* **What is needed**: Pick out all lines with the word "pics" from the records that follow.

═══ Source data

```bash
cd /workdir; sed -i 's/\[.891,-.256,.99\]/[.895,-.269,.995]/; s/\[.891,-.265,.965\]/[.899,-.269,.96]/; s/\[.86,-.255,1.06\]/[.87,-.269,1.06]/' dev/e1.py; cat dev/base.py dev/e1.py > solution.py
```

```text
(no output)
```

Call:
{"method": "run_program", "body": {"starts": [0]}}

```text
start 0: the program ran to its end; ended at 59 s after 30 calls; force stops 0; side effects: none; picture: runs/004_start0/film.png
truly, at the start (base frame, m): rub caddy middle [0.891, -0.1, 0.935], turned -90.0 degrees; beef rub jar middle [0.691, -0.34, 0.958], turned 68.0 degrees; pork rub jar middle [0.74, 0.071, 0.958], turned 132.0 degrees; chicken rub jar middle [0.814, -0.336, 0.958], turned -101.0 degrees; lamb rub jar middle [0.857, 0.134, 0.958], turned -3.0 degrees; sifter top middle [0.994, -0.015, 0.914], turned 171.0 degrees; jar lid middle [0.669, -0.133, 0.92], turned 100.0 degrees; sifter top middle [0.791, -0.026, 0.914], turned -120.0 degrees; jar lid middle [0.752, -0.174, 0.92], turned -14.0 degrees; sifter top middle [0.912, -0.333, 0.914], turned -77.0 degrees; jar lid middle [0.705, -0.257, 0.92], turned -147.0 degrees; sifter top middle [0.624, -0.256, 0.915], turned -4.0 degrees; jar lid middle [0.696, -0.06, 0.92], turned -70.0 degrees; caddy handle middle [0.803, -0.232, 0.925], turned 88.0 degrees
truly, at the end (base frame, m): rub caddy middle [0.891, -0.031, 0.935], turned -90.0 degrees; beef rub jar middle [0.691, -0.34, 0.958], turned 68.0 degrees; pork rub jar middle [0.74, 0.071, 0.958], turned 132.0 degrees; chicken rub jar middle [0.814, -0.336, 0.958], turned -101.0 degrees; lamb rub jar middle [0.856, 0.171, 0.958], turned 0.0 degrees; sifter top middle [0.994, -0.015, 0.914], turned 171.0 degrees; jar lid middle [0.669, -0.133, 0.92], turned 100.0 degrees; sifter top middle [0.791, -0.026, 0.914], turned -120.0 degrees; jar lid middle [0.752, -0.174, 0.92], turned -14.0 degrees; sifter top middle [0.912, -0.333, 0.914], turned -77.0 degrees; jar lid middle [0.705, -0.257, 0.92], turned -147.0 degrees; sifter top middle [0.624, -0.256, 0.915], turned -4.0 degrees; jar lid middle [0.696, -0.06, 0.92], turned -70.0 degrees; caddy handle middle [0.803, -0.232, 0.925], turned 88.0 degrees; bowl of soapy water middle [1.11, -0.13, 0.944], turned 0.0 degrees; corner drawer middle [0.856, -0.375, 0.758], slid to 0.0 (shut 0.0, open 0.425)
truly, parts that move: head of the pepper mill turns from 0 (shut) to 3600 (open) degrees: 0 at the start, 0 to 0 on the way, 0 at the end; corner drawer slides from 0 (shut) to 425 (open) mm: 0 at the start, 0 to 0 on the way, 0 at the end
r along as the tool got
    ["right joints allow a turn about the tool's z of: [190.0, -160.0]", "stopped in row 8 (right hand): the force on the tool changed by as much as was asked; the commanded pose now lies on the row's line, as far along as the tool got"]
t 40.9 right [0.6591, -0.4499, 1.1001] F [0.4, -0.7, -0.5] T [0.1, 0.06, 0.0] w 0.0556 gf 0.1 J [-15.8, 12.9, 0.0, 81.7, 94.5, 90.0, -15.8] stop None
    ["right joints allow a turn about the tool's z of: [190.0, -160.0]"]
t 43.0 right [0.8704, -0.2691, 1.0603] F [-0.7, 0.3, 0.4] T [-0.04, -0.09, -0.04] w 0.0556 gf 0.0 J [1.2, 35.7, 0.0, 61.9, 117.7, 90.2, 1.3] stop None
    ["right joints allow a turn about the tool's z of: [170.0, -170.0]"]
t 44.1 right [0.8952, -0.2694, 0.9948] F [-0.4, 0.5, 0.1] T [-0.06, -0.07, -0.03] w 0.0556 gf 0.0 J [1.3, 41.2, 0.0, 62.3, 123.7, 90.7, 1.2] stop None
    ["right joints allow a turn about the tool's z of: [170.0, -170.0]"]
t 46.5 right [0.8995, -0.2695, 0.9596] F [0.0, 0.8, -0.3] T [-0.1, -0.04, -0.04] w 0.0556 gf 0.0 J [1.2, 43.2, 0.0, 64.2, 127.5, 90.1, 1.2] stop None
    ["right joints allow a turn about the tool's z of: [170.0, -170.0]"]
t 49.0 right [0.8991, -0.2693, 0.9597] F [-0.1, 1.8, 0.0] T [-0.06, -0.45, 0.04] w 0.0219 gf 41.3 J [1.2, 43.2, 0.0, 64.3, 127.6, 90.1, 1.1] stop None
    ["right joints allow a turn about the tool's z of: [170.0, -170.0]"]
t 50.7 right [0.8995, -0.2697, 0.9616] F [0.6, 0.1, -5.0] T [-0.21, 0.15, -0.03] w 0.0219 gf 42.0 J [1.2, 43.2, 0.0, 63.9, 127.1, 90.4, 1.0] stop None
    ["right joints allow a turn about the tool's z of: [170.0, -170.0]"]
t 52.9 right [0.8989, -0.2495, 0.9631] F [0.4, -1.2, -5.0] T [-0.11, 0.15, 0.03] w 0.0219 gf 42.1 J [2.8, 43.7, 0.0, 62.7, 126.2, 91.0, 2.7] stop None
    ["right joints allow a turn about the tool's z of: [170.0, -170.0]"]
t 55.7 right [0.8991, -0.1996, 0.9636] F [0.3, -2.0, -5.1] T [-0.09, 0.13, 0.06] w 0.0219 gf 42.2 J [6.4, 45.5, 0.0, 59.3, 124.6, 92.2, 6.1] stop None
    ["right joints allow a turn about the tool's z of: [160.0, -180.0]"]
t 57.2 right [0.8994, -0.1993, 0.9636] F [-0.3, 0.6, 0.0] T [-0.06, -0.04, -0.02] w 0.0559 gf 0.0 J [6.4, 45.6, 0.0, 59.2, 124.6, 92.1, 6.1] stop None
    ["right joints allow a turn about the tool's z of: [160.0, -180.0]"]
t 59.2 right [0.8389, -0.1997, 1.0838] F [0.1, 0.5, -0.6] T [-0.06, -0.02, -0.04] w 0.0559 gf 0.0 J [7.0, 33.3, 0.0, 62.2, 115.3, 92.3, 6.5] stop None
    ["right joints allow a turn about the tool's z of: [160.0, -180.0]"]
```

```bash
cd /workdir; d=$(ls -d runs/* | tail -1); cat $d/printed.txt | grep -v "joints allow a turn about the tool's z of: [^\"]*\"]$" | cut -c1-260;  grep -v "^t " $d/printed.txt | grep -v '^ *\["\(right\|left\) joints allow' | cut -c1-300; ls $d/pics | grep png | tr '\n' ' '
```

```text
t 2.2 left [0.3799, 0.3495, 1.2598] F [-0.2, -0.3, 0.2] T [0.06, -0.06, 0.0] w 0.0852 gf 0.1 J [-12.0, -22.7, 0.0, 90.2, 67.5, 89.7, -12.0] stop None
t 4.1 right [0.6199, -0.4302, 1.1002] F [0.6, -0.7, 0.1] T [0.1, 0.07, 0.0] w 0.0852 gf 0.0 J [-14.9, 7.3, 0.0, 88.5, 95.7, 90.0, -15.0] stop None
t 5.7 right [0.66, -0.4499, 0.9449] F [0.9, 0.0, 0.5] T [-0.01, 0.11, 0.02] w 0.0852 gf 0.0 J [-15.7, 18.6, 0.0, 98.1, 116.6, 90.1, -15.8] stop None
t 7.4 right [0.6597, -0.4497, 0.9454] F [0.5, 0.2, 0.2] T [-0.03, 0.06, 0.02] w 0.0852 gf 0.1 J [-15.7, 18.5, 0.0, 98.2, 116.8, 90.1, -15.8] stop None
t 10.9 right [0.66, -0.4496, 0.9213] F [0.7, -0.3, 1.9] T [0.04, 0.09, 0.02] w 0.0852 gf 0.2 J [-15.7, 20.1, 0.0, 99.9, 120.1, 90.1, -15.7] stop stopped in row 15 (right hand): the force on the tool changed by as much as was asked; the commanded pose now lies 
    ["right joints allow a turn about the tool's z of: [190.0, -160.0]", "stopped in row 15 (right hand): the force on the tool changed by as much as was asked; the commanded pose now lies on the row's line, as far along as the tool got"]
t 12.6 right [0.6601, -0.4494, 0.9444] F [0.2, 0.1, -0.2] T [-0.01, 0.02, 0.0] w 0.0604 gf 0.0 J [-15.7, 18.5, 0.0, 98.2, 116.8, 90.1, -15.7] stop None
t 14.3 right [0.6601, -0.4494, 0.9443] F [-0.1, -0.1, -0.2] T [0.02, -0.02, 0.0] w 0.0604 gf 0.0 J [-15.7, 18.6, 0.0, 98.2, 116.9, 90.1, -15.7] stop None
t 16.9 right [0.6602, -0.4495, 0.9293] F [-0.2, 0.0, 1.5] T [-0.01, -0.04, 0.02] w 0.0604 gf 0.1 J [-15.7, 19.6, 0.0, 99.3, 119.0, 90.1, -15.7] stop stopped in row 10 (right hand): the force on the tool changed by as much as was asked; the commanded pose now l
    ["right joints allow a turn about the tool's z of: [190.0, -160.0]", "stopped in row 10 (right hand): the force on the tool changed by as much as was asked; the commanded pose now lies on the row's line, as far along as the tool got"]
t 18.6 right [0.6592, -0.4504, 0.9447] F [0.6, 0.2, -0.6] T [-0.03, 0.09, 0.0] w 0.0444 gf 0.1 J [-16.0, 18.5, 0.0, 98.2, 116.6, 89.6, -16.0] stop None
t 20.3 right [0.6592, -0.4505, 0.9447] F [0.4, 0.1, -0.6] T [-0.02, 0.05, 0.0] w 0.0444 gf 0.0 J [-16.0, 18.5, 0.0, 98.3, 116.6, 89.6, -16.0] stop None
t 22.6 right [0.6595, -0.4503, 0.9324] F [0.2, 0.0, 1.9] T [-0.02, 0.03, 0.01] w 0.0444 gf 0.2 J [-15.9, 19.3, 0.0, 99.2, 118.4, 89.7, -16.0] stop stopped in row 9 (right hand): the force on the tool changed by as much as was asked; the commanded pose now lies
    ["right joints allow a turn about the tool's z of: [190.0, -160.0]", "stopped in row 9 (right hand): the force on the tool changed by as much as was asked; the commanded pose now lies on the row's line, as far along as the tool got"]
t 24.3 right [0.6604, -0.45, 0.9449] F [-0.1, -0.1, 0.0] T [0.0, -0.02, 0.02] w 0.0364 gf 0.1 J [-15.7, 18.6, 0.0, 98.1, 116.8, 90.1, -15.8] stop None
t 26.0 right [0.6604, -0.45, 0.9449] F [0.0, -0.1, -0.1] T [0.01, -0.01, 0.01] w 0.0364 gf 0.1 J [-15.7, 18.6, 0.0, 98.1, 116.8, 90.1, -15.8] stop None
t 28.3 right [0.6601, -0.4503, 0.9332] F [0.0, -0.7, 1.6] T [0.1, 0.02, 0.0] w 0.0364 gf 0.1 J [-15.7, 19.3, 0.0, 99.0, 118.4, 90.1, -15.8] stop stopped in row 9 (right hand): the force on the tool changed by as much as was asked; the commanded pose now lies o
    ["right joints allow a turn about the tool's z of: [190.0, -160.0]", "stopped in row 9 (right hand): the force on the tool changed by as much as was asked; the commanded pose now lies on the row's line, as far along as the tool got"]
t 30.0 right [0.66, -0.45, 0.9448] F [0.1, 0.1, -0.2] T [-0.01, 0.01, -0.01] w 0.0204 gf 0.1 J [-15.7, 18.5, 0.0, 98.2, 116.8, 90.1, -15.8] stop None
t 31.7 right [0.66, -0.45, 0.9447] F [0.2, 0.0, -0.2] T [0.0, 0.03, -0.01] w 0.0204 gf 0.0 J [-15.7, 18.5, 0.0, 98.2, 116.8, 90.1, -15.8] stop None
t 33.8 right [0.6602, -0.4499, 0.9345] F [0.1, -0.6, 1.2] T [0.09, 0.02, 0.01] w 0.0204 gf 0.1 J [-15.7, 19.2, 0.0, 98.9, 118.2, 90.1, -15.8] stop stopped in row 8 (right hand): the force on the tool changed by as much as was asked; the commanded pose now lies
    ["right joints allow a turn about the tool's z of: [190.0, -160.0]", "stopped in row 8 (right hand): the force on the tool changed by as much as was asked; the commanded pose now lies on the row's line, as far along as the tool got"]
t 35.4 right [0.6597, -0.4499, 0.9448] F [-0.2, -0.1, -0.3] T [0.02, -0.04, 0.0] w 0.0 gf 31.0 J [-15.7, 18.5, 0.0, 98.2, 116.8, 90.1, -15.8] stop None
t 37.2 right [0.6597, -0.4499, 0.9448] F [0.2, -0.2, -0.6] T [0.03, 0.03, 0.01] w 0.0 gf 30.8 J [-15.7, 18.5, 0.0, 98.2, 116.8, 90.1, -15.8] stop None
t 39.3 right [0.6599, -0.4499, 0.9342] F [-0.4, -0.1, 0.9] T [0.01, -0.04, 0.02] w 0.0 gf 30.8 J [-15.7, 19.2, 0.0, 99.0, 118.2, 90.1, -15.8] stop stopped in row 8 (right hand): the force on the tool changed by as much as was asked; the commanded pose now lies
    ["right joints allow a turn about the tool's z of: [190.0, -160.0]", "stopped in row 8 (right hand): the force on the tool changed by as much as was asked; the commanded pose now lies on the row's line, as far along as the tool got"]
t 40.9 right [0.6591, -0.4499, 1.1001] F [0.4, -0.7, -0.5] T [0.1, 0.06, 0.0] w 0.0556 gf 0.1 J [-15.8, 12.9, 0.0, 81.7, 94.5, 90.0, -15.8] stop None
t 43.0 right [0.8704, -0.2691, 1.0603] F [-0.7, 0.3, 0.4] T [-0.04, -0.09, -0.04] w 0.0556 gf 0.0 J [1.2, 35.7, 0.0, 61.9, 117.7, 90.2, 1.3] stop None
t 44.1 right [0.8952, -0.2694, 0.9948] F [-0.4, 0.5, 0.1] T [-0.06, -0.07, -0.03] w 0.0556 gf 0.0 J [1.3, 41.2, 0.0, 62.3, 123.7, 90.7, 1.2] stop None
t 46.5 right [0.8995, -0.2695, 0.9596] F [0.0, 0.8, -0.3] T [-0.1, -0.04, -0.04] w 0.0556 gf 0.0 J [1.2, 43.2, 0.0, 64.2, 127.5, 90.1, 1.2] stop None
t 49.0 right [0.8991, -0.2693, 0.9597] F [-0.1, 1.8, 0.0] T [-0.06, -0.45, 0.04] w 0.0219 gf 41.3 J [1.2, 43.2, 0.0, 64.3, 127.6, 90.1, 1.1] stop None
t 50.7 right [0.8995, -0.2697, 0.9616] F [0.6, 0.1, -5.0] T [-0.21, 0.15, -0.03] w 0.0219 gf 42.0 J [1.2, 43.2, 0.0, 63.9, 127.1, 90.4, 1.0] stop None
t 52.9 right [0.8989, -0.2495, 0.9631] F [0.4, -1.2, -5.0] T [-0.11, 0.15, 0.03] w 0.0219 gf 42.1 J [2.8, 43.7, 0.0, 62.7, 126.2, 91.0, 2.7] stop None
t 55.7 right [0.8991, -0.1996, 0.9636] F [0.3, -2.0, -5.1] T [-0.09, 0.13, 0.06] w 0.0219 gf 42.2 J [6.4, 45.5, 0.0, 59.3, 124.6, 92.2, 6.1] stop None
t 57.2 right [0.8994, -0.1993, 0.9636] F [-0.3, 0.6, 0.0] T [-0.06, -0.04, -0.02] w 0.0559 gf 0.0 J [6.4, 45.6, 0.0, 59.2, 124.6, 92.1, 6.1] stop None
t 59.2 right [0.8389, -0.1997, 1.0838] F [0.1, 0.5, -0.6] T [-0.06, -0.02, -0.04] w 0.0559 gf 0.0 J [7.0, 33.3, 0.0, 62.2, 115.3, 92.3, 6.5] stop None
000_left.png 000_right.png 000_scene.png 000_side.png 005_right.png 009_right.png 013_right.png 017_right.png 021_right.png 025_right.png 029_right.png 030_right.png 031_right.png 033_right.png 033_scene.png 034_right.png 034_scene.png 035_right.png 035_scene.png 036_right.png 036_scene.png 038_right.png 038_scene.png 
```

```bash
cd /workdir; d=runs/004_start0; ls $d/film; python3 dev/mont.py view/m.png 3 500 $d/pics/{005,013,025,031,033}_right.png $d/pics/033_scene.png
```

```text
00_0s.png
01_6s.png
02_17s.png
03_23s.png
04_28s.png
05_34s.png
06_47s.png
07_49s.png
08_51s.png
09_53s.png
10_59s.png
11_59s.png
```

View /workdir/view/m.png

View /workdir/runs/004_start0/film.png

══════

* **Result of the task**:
cd /workdir; d=$(ls -d runs/* | tail -1); cat $d/printed.txt | grep -v "joints allow a turn about the tool's z of: [^\"]*\"]$" | cut -c1-260;  grep -v "^t " $d/printed.txt | grep -v '^ *\["\(right\|left\) joints allow' | cut -c1-300; ls $d/pics | grep png | tr '\n' ' '
cd /workdir; d=runs/004_start0; ls $d/film; python3 dev/mont.py view/m.png 3 500 $d/pics/{005,013,025,031,033}_right.png $d/pics/033_scene.png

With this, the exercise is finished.